What you need to know:
- The insurance sector adopted innovations during the year, influenced by Covid-19 restrictions.
- Players in July launched the online motor third party payment portal, which has seen sales in excess of Shs8.8b paid through the platform for more than 116,000 policies.
- The industry is also expected to start implementing local marine insurance in the quarter ending March 2021, after facilitating frameworks were developed and signed off.
Insurers paid out claims worth Shs225.5b in the third quarter of 2020. However, the sector collected Shs818b in premiums.
Insurance companies shoulder risks that customer would otherwise face in case of an occurrence, for example, a fire, at a fee known as premium.
Shouldering the risk signifies that an insurance company will pay out money defined as a claim to a customer on the off chance that the insured occurrence.
Uganda’s insurance industry comprises nine life insurance companies, 21 non-life insurance companies, two micro insurers and five health membership organisations.
Data released by the Insurance Regulatory Authority (IRA) yesterday indicate that insurance companies paid out more claims between January and September 2020 compared to the same period in 2019.
Customers collected claims worth Shs225.5b in the third quarter of 2020 compared to Shs200.7b in 2019.
Non-life, otherwise known as general insurance companies, paid out the most claims, recording Shs112.5b in net claims, compared to shs82.1b paid out by life companies.

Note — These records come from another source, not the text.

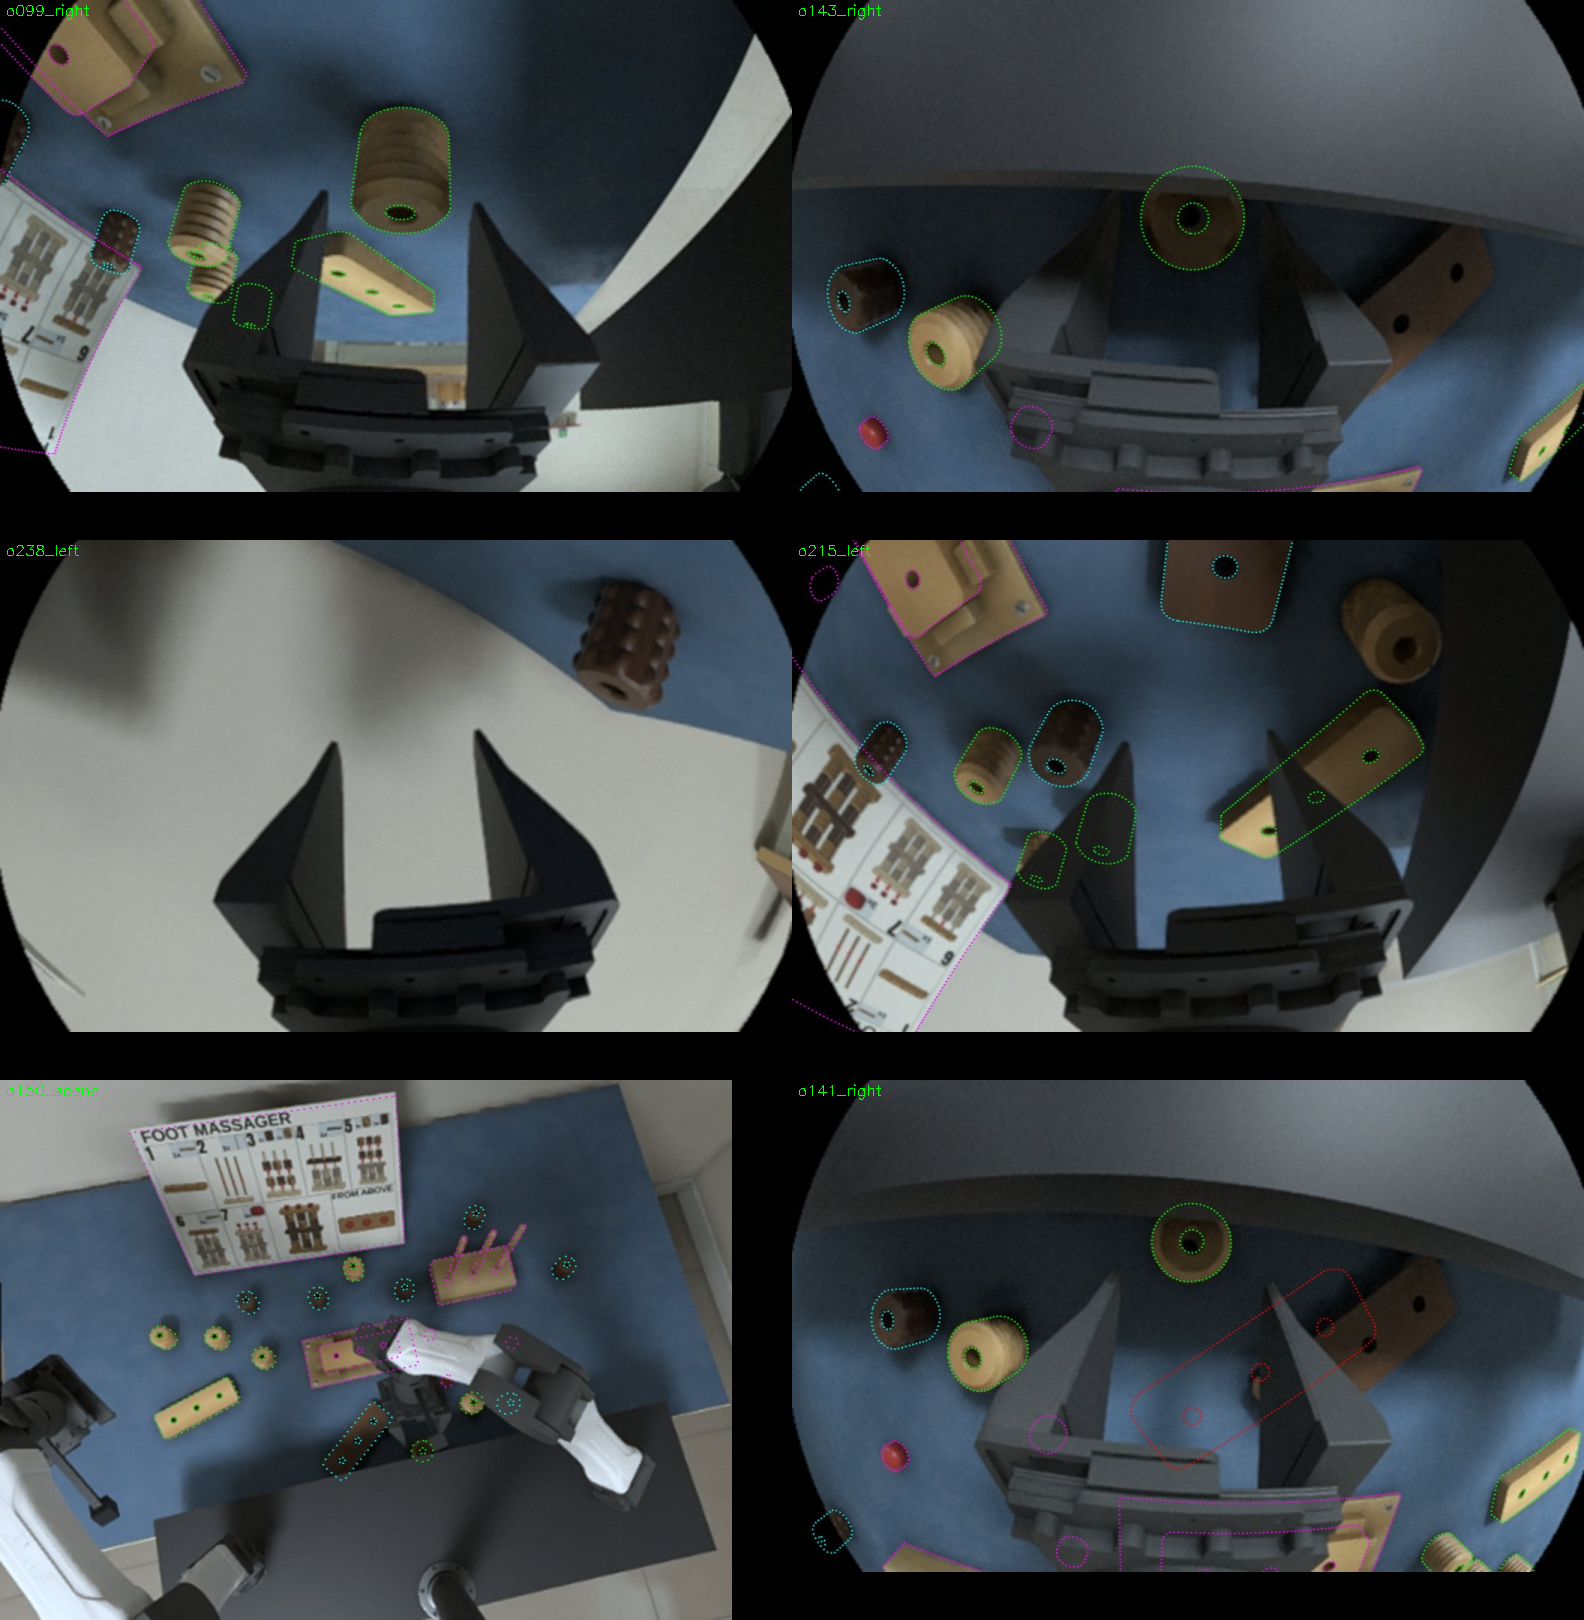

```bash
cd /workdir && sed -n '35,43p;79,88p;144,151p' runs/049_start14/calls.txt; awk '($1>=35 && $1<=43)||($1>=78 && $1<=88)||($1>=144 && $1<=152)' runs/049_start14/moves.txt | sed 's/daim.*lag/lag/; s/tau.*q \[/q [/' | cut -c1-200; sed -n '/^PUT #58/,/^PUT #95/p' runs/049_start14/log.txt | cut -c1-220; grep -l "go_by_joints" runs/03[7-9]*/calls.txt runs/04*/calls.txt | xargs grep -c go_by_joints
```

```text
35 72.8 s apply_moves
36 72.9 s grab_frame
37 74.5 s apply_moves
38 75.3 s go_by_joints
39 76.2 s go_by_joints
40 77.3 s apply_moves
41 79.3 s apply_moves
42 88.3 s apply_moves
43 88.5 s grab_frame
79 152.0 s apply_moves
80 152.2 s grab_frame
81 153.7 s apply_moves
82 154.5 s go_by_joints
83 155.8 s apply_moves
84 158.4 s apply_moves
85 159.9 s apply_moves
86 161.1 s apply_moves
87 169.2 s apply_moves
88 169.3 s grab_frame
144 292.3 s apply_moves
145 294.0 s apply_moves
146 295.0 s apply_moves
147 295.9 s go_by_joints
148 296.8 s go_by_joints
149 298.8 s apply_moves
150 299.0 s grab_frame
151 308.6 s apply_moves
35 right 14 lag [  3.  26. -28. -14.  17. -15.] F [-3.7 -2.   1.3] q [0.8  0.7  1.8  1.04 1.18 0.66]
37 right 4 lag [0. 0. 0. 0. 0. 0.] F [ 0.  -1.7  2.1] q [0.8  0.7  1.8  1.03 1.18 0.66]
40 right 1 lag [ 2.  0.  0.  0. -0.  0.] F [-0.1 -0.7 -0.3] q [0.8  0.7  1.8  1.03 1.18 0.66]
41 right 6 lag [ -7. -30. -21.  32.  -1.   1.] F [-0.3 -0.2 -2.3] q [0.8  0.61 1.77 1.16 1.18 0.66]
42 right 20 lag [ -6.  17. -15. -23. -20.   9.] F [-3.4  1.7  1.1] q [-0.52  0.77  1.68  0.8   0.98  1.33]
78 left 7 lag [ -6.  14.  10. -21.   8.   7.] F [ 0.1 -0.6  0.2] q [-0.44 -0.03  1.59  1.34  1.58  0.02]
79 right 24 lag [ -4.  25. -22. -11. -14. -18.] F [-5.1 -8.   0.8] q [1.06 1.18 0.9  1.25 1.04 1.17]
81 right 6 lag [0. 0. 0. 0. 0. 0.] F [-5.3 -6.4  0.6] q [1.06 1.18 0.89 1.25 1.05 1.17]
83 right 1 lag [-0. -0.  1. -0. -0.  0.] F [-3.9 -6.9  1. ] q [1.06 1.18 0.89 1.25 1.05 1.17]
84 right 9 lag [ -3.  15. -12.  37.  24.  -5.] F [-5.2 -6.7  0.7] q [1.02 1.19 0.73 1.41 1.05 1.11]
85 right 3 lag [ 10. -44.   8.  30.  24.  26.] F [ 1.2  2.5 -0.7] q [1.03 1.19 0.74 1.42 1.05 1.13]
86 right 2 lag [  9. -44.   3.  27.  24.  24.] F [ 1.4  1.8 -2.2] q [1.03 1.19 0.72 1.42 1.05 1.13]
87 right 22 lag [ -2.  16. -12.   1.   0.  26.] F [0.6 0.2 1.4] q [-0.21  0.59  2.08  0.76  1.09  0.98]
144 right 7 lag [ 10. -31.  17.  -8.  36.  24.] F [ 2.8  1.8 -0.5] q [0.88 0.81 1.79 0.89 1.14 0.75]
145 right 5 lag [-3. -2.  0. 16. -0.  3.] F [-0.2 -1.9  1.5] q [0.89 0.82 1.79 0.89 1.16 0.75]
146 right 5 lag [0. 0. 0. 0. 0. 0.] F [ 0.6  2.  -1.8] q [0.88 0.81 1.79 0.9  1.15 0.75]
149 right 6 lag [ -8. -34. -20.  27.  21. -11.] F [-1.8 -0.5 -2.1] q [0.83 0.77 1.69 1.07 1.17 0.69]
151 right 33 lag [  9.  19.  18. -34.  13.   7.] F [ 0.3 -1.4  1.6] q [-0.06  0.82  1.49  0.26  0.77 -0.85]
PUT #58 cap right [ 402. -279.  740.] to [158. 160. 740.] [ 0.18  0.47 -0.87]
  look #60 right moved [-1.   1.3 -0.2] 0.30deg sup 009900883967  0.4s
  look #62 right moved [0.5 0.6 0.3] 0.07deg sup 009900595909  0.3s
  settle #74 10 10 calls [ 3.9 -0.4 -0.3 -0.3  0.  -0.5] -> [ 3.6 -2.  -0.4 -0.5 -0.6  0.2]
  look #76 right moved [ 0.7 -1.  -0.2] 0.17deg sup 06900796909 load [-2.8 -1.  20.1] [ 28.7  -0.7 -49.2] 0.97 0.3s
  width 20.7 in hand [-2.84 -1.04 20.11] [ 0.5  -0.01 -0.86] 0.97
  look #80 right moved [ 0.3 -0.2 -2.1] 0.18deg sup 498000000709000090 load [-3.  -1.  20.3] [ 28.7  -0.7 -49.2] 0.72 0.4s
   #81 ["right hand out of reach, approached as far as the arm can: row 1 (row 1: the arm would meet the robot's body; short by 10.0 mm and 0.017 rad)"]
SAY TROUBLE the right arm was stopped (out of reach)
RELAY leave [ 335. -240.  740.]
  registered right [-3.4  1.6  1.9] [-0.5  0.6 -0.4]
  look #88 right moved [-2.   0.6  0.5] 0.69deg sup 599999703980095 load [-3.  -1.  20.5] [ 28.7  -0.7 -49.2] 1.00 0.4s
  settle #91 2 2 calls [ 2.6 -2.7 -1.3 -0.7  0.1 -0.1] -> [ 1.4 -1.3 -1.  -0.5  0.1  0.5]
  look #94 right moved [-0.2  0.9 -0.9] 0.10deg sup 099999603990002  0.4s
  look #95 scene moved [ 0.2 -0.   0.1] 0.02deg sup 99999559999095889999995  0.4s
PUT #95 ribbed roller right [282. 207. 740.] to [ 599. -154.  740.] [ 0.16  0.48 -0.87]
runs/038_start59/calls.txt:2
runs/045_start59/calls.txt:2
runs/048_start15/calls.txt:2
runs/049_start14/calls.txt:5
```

The five licensed health membership organisations paid out Shs30.7b in claims and micro insurers paid Shs44.7m. According to IRA, increased claims pay-out builds confidence in the sector, which could explain the increase in written premiums.
The industry registered a 9.3 per cent growth in premiums, collecting Shs818b in the third quarter of 2020 compared to Shs747.6b during the same period in 2019.
The performance, albeit good, was still lower than the average growth of more than 10 per cent, which Mr Alhaj Kaddunabbi Ibrahim Lubega, the IRA chief executive officer, said was partly affected by unfavourable macro-economic conditions occasioned by Covid-19.
“Growth of 3.1 per cent was registered in 2019/20 compared to 6.8 per cent in 2018/19, much lower than the previous year, largely due to the reduced global demand,” he said.
General insurance companies contributed most to the premiums written, registering Shs524.8b reflective of 64.1 per cent of gross written premiums while the life segment wrote Shs237.5b, representing 29 per cent of gross written premium.
Health membership organisations wrote Shs55.9b while micro insurance companies posted Shs373.9m in premiums.
Jubilee Insurance, UAP, Sanlam, Britam and Insurance Company of East Africa were the top five leading general insurance companies in gross written premiums.
Jubilee, ICEA, Prudential, UAP and Liberty were the leading life insurance companies that collected the highest premiums.
According to Mr Kaddunabbi, the sector was affected by Covid-19 with related effects such as lockdown that slowed down economic activities and low consumer awareness among others.
The insurance sector adopted innovations during the year, influenced by Covid-19 restrictions.
Players in July launched the online motor third party payment portal, which has seen sales in excess of Shs8.8b paid through the platform for more than 116,000 policies.
The industry is also expected to start implementing local marine insurance in the quarter ending March 2021, after facilitating frameworks were developed and signed off.
The regulator is also in the process of setting up the insurance appeals tribunal which will settle disputes in the industry.
On the agenda for 2021, IRA reveals plans to ensure operationalisation of the Insurance Act, finalising the pending regulations and the new motor vehicle insurance law.